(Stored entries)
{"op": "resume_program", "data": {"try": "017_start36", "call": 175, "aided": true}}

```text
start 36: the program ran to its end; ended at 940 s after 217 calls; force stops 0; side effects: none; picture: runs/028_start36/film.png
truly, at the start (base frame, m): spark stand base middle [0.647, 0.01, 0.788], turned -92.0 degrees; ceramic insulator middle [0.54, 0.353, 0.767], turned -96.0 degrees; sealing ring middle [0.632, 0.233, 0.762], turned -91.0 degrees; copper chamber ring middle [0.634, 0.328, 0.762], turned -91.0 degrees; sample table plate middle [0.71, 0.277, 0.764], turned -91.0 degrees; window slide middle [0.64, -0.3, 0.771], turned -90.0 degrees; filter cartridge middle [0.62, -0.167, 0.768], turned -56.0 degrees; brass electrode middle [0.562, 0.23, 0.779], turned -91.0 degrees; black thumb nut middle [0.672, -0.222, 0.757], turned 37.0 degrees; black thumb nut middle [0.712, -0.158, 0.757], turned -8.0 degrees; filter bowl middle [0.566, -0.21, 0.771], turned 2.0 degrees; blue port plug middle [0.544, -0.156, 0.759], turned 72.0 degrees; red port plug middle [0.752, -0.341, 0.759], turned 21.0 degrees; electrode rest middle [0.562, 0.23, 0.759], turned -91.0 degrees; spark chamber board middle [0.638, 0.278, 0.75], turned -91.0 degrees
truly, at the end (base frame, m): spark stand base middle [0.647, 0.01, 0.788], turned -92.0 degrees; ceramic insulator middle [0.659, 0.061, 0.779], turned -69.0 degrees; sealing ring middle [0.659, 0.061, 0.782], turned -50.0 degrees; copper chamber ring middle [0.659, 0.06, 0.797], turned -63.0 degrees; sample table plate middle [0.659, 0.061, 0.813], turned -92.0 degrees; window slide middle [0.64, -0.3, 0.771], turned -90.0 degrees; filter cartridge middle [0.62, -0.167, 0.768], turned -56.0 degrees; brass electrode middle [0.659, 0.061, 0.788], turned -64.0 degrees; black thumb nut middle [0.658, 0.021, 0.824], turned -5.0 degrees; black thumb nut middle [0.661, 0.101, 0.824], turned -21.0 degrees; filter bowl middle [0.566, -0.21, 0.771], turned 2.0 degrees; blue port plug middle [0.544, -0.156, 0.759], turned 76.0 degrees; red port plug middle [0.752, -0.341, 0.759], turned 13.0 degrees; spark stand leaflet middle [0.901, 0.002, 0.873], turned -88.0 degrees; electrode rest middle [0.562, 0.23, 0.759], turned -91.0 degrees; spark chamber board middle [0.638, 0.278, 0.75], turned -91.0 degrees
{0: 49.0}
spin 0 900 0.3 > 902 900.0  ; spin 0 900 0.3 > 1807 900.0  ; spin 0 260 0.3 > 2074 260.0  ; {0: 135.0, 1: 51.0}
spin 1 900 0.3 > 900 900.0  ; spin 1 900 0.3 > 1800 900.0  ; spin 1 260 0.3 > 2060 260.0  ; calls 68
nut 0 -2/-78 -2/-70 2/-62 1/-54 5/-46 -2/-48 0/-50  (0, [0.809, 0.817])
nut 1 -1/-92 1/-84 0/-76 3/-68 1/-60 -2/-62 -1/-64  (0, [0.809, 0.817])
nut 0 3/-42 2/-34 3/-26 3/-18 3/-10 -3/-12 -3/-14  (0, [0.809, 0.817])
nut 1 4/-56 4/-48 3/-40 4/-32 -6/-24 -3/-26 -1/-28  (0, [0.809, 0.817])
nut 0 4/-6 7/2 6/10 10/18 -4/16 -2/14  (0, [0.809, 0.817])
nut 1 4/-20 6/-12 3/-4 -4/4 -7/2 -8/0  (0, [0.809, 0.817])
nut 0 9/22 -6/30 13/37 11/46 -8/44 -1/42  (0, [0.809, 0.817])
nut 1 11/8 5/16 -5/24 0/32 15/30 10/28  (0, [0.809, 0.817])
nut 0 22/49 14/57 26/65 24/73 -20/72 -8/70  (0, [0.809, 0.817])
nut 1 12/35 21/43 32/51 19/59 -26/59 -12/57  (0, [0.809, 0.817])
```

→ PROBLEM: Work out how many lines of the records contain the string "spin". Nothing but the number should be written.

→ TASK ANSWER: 2